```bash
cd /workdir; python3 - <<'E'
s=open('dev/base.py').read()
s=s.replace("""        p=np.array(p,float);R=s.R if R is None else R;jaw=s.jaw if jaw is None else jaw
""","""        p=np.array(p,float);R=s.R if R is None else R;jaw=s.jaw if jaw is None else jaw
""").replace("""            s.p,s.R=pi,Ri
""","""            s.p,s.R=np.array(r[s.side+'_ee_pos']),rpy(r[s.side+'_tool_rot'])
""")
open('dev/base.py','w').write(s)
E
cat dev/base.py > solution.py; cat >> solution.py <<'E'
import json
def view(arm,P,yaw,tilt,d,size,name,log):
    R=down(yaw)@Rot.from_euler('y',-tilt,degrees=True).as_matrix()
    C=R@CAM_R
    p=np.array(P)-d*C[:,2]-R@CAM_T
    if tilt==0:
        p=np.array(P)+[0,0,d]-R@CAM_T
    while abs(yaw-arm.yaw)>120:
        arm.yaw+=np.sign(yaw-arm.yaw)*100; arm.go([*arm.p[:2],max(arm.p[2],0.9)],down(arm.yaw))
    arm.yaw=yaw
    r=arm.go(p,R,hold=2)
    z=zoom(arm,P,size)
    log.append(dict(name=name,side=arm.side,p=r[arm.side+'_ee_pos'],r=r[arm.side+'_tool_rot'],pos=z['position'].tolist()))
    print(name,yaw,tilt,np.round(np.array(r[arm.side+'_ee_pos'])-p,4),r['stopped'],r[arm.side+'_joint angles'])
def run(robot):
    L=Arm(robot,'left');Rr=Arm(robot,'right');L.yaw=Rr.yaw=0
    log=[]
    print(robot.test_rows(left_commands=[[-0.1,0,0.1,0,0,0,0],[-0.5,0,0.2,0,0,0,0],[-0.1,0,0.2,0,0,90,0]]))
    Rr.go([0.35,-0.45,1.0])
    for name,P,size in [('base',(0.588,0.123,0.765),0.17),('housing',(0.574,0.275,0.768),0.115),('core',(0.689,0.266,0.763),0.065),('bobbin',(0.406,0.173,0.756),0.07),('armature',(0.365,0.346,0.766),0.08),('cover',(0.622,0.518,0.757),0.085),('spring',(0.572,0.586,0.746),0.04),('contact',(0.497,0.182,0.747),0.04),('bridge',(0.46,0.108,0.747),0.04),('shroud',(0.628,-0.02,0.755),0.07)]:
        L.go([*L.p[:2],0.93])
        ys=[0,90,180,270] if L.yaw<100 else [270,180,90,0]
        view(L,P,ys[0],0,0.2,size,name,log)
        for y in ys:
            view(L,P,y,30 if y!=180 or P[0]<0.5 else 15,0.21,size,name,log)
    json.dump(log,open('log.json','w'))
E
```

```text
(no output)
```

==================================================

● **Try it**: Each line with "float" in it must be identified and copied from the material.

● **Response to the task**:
s=s.replace("""        p=np.array(p,float);R=s.R if R is None else R;jaw=s.jaw if jaw is None else jaw
""","""        p=np.array(p,float);R=s.R if R is None else R;jaw=s.jaw if jaw is None else jaw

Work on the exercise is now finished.